De acordo com um levantamento feito nos anais do CONFAEB, Congresso Nacional da
Federação de Arte/Educadores do Brasil, entre os anos 2016 e 2019, foram encontradas 11
pesquisas: Abreu e Castro, 2018; Costa e Brasil 2019; Oliveira Junior, 2019; Fonseca, 2016;
Machado, 2019; Neto, 2017; Pinheiro, Lopes e Carvalho, 2018; Rabelo, 2018; Ronco, 2018;
Silva, Silva e Farias, 2017; Silva e Oliveira, 2018. Tais estudos apresentam o uso de distintas
formas de audiovisual em distintos níveis, desde o ensino básico até a formação de professores.
Do cinema à videoarte, incluindo também produções voltadas para o youtube com o formato de
vlog, os professores mostram a variedade de usos do audiovisual em sala de aula e reconhecem
o potencial deste para o processo de ensino aprendizagem.
Segundo Machado (2019), o uso do termo audiovisual vem no sentido de abranger
outras produções, não apenas a cinematográfica que, ainda de acordo com a autora, seria uma
experiência mais restrita ao se pensar no espaço físico da caixa-preta do cinema. No entanto,
esse entendimento é bem recente e o uso do audiovisual no ambiente escolar é anterior.

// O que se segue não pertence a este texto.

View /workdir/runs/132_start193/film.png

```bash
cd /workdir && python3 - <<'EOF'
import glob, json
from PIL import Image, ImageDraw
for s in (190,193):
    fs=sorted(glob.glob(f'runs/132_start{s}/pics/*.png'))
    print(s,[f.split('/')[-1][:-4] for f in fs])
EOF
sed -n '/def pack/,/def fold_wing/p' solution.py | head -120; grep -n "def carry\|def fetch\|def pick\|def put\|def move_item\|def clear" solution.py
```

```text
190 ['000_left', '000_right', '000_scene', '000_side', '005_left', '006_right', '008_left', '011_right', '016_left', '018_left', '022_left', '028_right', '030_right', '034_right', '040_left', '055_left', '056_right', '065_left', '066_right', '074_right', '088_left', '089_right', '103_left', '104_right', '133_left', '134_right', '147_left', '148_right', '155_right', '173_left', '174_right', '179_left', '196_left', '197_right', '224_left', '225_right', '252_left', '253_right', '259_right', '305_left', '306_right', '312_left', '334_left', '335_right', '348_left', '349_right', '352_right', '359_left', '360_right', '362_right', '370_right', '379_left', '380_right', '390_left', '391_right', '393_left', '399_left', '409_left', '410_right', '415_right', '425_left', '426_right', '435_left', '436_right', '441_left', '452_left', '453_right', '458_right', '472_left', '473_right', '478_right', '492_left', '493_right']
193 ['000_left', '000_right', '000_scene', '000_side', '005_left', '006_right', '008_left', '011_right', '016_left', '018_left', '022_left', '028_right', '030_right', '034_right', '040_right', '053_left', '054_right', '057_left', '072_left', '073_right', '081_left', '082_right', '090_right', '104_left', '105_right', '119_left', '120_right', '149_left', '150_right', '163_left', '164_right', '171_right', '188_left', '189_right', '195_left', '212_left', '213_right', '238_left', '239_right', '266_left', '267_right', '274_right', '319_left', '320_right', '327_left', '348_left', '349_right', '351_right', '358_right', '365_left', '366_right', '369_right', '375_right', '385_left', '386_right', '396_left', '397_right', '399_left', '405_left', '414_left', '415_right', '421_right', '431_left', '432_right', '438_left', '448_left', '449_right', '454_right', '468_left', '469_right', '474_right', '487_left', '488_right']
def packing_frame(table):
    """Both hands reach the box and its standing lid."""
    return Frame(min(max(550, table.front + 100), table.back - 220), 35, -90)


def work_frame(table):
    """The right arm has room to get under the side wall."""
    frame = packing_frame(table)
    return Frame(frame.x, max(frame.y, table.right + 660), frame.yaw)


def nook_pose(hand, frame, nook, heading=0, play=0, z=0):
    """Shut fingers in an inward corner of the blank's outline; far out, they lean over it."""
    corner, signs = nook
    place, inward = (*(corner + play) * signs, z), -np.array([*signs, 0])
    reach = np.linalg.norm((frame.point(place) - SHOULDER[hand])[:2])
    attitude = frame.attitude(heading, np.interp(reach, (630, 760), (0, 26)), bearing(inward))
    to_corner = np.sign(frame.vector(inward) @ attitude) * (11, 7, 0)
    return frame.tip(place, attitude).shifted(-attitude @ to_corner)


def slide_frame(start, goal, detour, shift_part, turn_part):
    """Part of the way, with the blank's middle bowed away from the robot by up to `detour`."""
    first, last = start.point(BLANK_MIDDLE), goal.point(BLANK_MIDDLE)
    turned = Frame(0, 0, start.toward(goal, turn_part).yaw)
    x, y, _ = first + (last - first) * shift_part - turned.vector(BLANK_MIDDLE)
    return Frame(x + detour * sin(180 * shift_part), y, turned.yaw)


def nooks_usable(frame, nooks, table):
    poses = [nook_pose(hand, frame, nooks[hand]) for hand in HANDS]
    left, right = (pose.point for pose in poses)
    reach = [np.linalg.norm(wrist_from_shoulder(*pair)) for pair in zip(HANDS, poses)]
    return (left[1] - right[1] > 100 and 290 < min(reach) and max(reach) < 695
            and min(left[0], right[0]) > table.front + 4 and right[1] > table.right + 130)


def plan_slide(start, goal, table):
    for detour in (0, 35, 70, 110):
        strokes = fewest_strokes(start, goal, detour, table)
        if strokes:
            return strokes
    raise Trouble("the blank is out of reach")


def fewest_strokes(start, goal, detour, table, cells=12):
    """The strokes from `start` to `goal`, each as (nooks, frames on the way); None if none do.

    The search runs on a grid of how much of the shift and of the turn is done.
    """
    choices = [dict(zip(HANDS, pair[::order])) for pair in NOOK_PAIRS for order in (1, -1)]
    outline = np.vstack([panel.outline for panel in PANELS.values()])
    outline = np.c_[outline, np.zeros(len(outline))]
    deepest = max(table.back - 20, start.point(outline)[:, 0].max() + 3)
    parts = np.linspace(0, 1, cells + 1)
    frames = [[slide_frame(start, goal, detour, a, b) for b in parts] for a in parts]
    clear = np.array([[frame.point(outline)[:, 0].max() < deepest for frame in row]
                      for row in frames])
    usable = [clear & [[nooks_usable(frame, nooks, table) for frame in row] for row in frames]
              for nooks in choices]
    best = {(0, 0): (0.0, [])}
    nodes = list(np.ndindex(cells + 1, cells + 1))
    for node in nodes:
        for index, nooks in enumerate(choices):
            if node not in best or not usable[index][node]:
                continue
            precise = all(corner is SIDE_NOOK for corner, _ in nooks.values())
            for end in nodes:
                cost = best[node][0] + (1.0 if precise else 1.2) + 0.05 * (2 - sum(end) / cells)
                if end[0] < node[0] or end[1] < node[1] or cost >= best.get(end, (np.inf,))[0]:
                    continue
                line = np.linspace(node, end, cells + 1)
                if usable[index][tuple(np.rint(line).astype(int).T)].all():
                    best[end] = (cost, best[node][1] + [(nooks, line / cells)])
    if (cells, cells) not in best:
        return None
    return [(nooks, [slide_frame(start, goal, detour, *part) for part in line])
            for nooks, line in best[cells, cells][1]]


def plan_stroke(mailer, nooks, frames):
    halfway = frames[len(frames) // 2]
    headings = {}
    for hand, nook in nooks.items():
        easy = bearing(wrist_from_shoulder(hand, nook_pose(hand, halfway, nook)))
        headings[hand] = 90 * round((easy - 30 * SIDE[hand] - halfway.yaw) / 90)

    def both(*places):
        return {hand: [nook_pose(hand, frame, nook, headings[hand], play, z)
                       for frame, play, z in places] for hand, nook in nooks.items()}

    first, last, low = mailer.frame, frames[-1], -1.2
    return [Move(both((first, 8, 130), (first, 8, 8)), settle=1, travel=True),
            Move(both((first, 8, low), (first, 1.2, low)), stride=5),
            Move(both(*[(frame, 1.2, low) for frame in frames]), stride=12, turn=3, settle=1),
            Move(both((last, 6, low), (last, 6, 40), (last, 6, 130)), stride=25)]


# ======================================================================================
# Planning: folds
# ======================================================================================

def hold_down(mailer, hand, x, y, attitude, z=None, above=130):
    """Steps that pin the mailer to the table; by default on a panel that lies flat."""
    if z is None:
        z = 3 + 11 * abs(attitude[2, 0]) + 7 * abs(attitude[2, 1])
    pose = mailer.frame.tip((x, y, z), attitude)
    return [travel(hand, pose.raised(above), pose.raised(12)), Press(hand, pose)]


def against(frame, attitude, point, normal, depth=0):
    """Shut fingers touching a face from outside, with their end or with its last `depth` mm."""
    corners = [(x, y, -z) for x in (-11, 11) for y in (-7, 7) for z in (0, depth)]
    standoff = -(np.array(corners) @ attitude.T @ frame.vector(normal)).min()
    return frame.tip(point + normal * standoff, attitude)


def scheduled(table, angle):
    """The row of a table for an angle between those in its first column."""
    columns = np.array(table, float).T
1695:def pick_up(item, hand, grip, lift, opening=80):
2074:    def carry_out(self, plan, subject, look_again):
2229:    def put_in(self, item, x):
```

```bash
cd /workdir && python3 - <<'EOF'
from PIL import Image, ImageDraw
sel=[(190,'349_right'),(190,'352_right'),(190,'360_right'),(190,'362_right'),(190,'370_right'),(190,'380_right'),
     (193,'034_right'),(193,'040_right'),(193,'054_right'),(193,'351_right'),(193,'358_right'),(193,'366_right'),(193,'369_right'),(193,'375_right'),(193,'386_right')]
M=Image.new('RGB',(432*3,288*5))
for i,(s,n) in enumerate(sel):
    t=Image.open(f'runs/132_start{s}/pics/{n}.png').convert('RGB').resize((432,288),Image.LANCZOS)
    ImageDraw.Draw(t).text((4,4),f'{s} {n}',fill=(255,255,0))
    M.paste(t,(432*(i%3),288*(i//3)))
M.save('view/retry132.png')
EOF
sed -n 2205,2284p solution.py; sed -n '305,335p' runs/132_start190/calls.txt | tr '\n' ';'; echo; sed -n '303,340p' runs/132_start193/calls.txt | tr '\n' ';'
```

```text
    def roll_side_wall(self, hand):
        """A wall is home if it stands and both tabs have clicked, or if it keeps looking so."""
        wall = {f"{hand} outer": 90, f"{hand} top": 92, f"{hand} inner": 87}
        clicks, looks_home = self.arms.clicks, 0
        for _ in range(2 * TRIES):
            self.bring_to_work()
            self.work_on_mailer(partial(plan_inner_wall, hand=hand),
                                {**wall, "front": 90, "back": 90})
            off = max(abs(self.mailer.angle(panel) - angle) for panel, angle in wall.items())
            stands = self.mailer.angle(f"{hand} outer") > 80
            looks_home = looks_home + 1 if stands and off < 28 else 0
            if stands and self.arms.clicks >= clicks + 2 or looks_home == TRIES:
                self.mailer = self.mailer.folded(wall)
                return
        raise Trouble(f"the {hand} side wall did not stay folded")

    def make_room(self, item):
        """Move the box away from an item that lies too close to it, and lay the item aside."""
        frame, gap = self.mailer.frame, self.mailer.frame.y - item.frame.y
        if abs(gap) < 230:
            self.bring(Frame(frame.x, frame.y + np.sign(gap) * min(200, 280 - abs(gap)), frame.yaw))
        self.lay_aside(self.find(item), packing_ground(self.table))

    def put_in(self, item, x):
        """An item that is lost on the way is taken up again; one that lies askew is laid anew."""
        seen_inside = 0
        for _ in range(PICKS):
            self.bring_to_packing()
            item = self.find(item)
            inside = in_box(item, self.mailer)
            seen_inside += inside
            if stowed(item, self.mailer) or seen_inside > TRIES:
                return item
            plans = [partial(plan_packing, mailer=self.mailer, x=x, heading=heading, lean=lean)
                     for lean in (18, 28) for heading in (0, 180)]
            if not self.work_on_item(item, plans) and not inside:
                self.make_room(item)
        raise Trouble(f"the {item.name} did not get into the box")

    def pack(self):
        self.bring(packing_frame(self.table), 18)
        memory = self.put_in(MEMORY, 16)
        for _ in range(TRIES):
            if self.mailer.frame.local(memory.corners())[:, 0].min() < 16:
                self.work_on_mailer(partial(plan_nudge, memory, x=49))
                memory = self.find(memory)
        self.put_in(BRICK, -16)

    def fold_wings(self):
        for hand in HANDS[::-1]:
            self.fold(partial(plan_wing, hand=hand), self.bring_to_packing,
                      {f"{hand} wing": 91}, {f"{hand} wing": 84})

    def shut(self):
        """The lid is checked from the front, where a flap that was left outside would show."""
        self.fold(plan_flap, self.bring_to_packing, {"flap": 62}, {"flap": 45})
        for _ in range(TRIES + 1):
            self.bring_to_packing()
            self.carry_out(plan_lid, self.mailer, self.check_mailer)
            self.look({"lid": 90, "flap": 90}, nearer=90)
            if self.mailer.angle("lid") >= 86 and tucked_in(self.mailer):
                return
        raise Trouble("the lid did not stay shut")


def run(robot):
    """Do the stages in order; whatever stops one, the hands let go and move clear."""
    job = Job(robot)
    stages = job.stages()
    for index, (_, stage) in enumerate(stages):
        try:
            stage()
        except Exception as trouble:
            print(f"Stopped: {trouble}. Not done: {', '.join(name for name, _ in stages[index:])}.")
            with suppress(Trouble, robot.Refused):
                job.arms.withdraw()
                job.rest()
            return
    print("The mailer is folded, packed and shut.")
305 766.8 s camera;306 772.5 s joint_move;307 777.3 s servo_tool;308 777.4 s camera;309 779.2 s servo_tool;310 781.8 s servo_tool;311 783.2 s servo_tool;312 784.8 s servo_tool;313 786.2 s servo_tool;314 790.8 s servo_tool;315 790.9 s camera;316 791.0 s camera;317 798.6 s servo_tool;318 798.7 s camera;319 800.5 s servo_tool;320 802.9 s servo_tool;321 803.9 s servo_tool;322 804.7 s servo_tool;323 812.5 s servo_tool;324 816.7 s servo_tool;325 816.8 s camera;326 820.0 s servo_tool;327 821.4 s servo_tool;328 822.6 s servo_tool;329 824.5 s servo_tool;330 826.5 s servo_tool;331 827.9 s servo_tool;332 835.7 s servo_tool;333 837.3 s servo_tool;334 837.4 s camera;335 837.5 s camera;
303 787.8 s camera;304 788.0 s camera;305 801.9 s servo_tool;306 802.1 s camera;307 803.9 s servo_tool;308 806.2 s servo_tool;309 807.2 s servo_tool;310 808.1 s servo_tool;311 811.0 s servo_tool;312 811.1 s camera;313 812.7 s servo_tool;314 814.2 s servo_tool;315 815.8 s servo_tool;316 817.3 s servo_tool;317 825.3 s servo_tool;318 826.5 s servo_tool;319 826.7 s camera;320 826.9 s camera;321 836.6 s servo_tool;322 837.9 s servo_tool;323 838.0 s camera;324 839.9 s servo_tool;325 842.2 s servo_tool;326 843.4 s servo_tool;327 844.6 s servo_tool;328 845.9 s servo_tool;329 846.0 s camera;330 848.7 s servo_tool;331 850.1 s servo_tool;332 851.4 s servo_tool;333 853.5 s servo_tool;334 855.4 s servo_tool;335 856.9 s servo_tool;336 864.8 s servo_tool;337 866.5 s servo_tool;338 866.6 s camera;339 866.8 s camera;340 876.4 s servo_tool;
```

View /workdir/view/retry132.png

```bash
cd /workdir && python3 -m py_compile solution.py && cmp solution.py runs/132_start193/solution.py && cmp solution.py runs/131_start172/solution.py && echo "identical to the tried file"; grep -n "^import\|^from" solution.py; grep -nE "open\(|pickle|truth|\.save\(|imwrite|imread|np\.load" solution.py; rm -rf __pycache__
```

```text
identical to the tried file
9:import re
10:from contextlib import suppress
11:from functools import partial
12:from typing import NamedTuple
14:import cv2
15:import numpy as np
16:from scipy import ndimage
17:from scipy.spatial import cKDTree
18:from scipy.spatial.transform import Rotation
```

Neste artigo, propomo-nos a fazer a apresentação de alguns acontecimentos históricos
que influenciaram na maneira como o audiovisual foi inserido na escola e mais especificamente
no ensino de arte. Este estudo faz parte do trabalho de conclusão de curso intitulado O ensino
de arte e o audiovisual: por uma práxis criativa, que investiga práticas de professores de arte
que usam o audiovisual em sala de aula, vinculado ao Grupo de Pesquisa Ensino e
Aprendizagem em Artes Visuais (GPENAV).
Temos como base a pedagogia histórico-crítica de Saviani (2011), os estudos de
Fernandes (2016) sobre criatividade, e a tese de doutorado de Vilaça (2013), Inclusão
audiovisual na educação: A Experiência do Projeto Horizontes Periféricos, para, através desses,
fazer breves menções sobre as mudanças nas pedagogias no Brasil, com as práticas dos
professores de arte e a inserção do audiovisual na escola.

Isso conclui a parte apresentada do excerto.